S'agissant du budget de l'État, le déficit budgétaire, de 92,7 milliards d'euros, est en hausse, pour trois raisons principales : le cumul du crédit d'impôt compétitivité et emploi (CICE) et des allègements des cotisations sociales censés le remplacer (une vingtaine de milliards d'euros) ; le prélèvement à la source (décalage en 2020 du recouvrement de l'IR pour un mois, pour 5 milliards d'euros) ; les mesures de soutien au pouvoir d'achat en réponse au mouvement des gilets jaunes (7 milliards d'euros).
Le solde budgétaire s'améliore toutefois de 15 milliards d'euros par rapport à la loi de finances initiale (LFI).
La conséquence de ce déficit est la forte augmentation de l'endettement de l'État. Le besoin de financement s'est considérablement accru et 220,5 milliards ont été levés sur les marchés financiers. Toutes administrations publiques (APU) confondues, l'encaissement des primes à l'émission a permis ces cinq dernières années de réduire de 3,2 % la dette publique rapportée au PIB.

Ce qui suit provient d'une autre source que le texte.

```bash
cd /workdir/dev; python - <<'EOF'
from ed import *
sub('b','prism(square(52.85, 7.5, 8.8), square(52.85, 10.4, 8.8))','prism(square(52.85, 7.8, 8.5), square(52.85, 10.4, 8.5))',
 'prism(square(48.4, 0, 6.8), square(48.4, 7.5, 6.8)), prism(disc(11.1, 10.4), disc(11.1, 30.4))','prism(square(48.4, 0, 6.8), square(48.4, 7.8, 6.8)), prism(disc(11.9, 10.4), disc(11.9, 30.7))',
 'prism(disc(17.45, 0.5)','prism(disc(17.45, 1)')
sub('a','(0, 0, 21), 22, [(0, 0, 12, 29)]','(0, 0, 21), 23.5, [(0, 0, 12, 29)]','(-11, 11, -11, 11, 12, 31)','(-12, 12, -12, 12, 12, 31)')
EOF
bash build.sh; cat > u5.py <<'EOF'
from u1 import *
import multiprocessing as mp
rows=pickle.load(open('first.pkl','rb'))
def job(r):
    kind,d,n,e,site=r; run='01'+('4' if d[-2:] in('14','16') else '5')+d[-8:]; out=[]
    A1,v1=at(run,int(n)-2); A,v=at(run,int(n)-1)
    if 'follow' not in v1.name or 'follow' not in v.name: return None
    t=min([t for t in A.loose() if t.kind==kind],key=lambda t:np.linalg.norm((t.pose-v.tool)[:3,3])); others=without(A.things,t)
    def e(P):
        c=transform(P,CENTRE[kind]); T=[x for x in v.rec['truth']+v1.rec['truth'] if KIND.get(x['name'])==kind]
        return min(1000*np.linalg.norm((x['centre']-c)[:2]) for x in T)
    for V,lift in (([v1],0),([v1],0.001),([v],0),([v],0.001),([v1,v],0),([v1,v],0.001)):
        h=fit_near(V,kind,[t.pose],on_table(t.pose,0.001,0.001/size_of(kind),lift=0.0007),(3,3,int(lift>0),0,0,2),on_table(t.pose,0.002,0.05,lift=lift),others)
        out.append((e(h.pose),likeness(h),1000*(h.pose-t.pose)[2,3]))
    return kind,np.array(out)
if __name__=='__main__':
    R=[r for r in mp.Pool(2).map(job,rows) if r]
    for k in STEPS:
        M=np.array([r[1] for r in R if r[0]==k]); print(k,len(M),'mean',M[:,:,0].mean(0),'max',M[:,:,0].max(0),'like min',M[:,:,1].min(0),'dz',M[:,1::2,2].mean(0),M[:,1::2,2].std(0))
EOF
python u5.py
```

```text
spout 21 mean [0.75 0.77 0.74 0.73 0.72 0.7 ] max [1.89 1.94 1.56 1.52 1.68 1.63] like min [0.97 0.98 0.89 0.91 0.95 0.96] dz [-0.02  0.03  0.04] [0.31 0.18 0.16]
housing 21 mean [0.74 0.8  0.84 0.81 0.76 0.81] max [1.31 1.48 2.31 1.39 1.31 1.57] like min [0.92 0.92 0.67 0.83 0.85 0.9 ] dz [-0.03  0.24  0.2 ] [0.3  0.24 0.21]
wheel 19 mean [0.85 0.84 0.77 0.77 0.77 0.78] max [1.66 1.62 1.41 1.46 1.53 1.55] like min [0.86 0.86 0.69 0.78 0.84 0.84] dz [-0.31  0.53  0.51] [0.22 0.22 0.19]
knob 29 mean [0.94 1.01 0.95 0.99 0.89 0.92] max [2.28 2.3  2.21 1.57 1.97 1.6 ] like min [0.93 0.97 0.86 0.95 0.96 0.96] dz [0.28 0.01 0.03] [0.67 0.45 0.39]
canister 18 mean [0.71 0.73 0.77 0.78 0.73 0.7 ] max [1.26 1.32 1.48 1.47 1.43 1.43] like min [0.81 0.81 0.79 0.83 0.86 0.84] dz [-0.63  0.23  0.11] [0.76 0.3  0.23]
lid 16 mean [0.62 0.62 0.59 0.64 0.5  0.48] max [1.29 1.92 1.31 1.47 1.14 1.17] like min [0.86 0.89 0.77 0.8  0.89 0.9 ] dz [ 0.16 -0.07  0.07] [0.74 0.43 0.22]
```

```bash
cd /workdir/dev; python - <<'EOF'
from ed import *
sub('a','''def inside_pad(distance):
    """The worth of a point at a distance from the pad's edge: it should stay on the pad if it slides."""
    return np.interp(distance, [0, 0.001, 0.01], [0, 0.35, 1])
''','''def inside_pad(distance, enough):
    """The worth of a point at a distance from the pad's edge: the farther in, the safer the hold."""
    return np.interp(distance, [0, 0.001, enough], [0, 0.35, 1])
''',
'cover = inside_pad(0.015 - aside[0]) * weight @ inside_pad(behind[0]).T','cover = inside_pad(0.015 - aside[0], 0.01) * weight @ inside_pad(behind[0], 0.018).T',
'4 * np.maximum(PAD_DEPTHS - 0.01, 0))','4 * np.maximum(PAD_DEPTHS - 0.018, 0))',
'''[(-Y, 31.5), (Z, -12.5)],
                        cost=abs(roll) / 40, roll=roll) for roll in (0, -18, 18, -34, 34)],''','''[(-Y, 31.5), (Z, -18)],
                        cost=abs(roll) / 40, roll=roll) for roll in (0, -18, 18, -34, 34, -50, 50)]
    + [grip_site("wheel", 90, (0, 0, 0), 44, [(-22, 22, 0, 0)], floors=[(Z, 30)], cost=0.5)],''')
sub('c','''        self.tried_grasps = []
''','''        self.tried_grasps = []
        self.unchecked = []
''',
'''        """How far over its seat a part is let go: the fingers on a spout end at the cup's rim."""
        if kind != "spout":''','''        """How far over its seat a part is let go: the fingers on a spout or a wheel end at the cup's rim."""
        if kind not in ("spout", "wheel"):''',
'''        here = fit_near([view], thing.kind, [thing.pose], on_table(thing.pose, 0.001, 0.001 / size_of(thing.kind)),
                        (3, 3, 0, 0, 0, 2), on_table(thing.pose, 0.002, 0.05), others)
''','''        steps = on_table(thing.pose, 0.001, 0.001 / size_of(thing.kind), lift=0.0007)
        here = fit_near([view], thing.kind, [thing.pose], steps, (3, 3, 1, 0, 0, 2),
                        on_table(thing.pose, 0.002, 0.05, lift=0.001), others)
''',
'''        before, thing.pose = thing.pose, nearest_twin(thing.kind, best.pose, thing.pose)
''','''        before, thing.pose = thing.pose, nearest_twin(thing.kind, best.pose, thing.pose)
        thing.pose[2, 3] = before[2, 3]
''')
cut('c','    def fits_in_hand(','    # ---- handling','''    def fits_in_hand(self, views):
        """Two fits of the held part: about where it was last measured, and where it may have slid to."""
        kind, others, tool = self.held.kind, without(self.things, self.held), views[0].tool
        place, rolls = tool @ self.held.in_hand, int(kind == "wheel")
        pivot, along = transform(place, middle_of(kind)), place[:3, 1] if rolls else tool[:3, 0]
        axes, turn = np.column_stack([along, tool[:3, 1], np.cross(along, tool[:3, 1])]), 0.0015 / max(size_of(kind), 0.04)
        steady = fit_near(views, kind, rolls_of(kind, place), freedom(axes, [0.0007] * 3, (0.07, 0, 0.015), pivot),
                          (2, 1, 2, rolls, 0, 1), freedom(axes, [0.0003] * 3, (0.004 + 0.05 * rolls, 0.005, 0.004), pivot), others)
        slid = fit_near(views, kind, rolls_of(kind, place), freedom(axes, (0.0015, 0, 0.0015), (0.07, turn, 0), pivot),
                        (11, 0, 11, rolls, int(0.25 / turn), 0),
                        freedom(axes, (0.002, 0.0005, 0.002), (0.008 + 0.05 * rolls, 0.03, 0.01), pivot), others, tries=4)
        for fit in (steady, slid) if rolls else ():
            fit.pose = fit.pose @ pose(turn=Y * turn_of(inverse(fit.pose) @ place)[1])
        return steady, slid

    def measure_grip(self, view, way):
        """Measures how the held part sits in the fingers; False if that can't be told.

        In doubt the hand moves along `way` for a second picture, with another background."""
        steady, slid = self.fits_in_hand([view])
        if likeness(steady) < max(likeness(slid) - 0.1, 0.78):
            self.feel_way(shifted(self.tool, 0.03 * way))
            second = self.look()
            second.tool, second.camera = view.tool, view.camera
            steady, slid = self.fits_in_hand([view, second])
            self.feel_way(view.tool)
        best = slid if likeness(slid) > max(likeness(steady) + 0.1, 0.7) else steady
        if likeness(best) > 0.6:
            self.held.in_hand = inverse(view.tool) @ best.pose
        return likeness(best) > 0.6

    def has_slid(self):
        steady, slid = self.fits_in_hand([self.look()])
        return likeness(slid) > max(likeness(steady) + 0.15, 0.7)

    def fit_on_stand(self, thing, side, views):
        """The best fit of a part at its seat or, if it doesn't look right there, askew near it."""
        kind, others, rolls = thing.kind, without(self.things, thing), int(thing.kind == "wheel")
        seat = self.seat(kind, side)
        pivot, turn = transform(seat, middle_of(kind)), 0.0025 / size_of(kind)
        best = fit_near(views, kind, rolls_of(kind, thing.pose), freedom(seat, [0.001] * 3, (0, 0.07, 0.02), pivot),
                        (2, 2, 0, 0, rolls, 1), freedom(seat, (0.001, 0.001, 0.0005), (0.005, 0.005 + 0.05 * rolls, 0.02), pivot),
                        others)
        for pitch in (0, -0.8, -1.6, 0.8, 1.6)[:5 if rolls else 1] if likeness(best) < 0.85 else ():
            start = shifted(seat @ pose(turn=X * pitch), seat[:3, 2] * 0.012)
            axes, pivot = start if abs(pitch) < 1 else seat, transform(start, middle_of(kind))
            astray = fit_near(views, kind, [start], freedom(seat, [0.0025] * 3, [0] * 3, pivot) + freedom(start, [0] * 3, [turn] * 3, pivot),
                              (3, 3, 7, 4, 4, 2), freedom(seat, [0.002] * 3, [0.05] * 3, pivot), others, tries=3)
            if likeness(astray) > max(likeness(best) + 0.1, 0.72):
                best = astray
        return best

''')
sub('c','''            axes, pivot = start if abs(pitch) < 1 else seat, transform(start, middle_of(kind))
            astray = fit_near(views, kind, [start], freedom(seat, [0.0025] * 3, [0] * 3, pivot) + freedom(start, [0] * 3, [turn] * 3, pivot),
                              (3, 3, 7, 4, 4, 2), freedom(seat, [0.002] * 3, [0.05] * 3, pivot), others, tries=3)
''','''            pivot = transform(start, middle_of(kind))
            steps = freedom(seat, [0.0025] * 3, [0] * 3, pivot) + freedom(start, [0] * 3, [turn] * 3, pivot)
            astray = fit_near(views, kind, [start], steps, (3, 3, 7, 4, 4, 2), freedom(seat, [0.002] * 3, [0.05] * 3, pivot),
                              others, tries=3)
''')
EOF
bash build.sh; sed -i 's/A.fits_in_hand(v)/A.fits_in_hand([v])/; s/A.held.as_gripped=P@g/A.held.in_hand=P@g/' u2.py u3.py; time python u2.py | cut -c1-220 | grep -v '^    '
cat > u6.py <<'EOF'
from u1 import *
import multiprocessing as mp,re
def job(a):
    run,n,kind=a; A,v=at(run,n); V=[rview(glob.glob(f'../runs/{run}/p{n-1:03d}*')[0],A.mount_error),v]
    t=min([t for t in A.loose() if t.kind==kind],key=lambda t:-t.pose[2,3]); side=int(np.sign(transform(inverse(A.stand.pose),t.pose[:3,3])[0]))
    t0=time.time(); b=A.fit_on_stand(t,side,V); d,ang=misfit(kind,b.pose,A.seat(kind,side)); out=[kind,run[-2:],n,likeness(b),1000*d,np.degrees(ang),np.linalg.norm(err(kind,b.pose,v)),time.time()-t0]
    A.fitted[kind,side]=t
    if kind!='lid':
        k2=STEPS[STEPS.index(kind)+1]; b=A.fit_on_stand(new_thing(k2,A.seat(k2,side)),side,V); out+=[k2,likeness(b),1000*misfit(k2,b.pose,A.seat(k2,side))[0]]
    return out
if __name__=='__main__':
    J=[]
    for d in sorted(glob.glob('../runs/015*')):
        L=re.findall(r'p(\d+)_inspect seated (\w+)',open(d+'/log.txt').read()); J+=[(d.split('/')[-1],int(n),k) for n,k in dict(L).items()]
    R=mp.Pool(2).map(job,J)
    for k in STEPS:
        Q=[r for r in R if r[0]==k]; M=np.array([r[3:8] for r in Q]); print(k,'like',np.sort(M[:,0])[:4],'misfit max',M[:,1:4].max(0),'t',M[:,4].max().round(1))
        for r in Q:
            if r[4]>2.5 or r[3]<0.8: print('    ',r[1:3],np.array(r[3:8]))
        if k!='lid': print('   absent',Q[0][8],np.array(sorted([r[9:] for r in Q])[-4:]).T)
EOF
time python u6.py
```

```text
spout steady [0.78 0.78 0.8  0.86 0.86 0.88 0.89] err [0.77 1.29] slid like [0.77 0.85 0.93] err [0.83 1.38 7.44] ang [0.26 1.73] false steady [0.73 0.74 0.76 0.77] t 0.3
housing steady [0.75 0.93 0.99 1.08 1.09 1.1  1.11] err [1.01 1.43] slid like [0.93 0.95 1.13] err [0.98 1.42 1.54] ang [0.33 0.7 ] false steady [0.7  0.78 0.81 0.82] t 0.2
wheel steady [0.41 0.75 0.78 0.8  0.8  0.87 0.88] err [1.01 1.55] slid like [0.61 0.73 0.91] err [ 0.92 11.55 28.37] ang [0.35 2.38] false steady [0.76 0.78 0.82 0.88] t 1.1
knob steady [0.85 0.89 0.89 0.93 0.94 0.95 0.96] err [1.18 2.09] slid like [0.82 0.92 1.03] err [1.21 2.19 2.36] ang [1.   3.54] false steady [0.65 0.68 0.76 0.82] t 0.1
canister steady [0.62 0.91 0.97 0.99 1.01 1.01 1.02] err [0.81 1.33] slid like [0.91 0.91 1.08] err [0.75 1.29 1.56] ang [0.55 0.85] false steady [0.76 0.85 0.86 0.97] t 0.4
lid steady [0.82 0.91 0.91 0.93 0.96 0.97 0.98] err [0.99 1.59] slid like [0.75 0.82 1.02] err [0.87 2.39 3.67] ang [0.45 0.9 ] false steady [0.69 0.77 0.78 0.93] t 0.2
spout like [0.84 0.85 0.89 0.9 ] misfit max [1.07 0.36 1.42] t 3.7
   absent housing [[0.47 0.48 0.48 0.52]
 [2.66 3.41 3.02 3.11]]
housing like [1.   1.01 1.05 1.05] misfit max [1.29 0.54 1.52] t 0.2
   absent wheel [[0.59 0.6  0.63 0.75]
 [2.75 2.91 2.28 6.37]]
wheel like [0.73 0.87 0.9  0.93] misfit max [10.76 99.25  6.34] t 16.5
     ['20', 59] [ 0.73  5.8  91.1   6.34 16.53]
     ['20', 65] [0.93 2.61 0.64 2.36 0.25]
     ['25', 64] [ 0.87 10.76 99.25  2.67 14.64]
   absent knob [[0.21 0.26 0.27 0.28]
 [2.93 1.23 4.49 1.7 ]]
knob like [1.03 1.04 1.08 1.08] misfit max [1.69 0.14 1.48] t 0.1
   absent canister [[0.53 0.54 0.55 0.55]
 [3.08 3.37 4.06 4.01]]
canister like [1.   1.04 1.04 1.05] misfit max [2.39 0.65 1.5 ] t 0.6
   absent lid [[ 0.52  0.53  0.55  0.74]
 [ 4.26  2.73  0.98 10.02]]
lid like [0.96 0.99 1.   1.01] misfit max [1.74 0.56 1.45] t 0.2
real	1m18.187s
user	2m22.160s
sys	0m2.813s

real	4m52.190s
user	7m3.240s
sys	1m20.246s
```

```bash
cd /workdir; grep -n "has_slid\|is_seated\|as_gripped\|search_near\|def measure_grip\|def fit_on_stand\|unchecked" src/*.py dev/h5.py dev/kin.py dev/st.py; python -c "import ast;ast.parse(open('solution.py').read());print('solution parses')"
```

Malgré l'augmentation de la dette, la charge d'intérêts diminue de 1,4 milliard d'euros, en raison de la baisse des taux d'intérêt et de la diminution de l'inflation.
Les recettes de l'État ont diminué de 15 milliards d'euros, principalement en raison de la baisse des recettes fiscales, notamment liée au transfert de 31,2 milliards d'euros de TVA à la sécurité sociale, même si en retour 7,8 milliards d'euros de prélèvements sociaux sur les revenus du capital ont changé d'affectation.
Par rapport à la prévision, l'exécution de la LFI montre un supplément de recettes fiscales de 7,8 milliards d'euros, essentiellement dû à l'impôt sur le revenu (IR), pour 1,3 milliard d'euros, du fait du meilleur recouvrement lié au prélèvement à la source, et à l'impôt sur les sociétés (IS), pour 2,1 milliards d'euros. Les autres recettes fiscales sont en forte croissance – de 4,5 milliards d'euros –, en particulier grâce à l'impôt sur la fortune immobilière (IFI) et aux droits de mutation à titre gratuit (DMTG), plus dynamiques que prévu.
Les dépenses sont en nette augmentation, de 2,2 %, soit 7,3 milliards d'euros, en raison notamment de la progression importante des dépenses d'intervention – 6,1 milliards d'euros – et de personnel – 2 milliards d'euros. À l'inverse, la charge de la dette est plus faible qu'attendu.
L'exécution des dépenses de l'État est en dessous de la norme à hauteur d'un milliard d'euros. Pour autant, ces dépenses excèdent de 3 milliards d'euros le plafond de dépenses pilotables retenu par la loi de programmation des finances publiques (LPFP).
L'exécution du budget est globalement conforme au vote du Parlement. La budgétisation initiale réaliste a facilité la gestion en cours d'année. Nous identifions 1,44 milliard d'euros de sous-budgétisations et la mise en réserve des crédits a été contenue.
Les moyens financiers de l'État, au-delà du budget général, ont été mobilisés pour les politiques publiques.
Parmi les 357,9 milliards d'euros de dépenses budgétaires nettes, 19,5 milliards d'euros proviennent des comptes spéciaux. Le total des autres moyens se monte à 129,6 milliards d'euros : 99,4 milliards d'euros proviennent des dépenses fiscales et 30,2 milliards d'euros des impôts et taxes affectés. Certains moyens financiers sont gérés par des fonds sans personnalité juridique, pour lesquels il est difficile de faire apparaître des montants. Ces moyens sont importants et pourtant peu lisibles et faiblement pilotés. Ils dérogent au principe budgétaire d'universalité, leurs dépenses et leurs recettes étant soustraites au contrôle parlementaire et administratif – ils ne sont pas enregistrés dans les comptes de l'État. Nous demandons à nouveau de pouvoir de procéder à leur réexamen systématique.
La Cour formule dix recommandations. Certaines sont nouvelles et une partie significative concerne les autres moyens.
Le Gouvernement souhaite dès 2021 présenter le projet de loi de règlement (PLR) à la mi-avril, en même temps qu'est présenté le programme de stabilité, ce qui va poser des difficultés à la Cour. Nous en discuterons avec Bercy. Nous partageons l'intérêt du Parlement pour un calendrier anticipé, mais certains délais sont incompressibles, pour que les comptes à certifier soient fiabilisés.